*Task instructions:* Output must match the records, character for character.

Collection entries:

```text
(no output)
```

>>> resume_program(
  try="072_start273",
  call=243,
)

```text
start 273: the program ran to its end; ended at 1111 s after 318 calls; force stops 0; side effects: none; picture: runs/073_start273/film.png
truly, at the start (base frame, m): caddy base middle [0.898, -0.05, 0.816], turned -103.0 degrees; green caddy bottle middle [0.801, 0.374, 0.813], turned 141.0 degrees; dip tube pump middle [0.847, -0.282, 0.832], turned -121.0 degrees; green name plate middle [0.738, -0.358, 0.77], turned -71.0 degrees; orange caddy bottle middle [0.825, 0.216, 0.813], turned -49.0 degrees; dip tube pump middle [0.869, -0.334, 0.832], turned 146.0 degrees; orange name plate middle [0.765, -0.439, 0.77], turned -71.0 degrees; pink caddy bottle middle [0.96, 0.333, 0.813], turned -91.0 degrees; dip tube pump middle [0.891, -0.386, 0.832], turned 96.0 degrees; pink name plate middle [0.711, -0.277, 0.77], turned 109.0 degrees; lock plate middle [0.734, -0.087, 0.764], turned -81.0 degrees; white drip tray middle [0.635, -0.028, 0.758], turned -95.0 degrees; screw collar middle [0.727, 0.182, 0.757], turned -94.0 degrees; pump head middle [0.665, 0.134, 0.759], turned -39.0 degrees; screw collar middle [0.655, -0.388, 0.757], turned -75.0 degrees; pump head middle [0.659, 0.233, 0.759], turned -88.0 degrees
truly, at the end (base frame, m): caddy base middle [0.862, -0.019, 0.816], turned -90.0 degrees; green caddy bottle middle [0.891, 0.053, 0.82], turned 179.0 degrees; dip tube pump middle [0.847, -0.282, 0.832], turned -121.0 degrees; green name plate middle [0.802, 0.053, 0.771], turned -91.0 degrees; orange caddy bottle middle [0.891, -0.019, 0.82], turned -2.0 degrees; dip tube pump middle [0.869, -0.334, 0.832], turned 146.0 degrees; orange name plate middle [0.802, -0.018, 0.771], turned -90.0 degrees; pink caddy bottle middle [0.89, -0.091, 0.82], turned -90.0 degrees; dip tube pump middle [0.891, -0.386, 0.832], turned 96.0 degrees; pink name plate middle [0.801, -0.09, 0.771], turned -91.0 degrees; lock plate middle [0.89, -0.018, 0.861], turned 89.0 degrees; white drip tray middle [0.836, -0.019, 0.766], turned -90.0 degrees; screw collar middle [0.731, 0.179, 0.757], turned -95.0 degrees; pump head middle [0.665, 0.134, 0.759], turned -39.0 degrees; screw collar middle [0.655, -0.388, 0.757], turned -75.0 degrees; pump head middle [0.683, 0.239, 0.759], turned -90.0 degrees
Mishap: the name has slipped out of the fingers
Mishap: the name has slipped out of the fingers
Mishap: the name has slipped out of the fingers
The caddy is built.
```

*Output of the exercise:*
```text
(no output)
```

>>> resume_program(
  try="072_start273",
  call=243,
)

```text
start 273: the program ran to its end; ended at 1111 s after 318 calls; force stops 0; side effects: none; picture: runs/073_start273/film.png
truly, at the start (base frame, m): caddy base middle [0.898, -0.05, 0.816], turned -103.0 degrees; green caddy bottle middle [0.801, 0.374, 0.813], turned 141.0 degrees; dip tube pump middle [0.847, -0.282, 0.832], turned -121.0 degrees; green name plate middle [0.738, -0.358, 0.77], turned -71.0 degrees; orange caddy bottle middle [0.825, 0.216, 0.813], turned -49.0 degrees; dip tube pump middle [0.869, -0.334, 0.832], turned 146.0 degrees; orange name plate middle [0.765, -0.439, 0.77], turned -71.0 degrees; pink caddy bottle middle [0.96, 0.333, 0.813], turned -91.0 degrees; dip tube pump middle [0.891, -0.386, 0.832], turned 96.0 degrees; pink name plate middle [0.711, -0.277, 0.77], turned 109.0 degrees; lock plate middle [0.734, -0.087, 0.764], turned -81.0 degrees; white drip tray middle [0.635, -0.028, 0.758], turned -95.0 degrees; screw collar middle [0.727, 0.182, 0.757], turned -94.0 degrees; pump head middle [0.665, 0.134, 0.759], turned -39.0 degrees; screw collar middle [0.655, -0.388, 0.757], turned -75.0 degrees; pump head middle [0.659, 0.233, 0.759], turned -88.0 degrees
truly, at the end (base frame, m): caddy base middle [0.862, -0.019, 0.816], turned -90.0 degrees; green caddy bottle middle [0.891, 0.053, 0.82], turned 179.0 degrees; dip tube pump middle [0.847, -0.282, 0.832], turned -121.0 degrees; green name plate middle [0.802, 0.053, 0.771], turned -91.0 degrees; orange caddy bottle middle [0.891, -0.019, 0.82], turned -2.0 degrees; dip tube pump middle [0.869, -0.334, 0.832], turned 146.0 degrees; orange name plate middle [0.802, -0.018, 0.771], turned -90.0 degrees; pink caddy bottle middle [0.89, -0.091, 0.82], turned -90.0 degrees; dip tube pump middle [0.891, -0.386, 0.832], turned 96.0 degrees; pink name plate middle [0.801, -0.09, 0.771], turned -91.0 degrees; lock plate middle [0.89, -0.018, 0.861], turned 89.0 degrees; white drip tray middle [0.836, -0.019, 0.766], turned -90.0 degrees; screw collar middle [0.731, 0.179, 0.757], turned -95.0 degrees; pump head middle [0.665, 0.134, 0.759], turned -39.0 degrees; screw collar middle [0.655, -0.388, 0.757], turned -75.0 degrees; pump head middle [0.683, 0.239, 0.759], turned -90.0 degrees
Mishap: the name has slipped out of the fingers
Mishap: the name has slipped out of the fingers
Mishap: the name has slipped out of the fingers
The caddy is built.
```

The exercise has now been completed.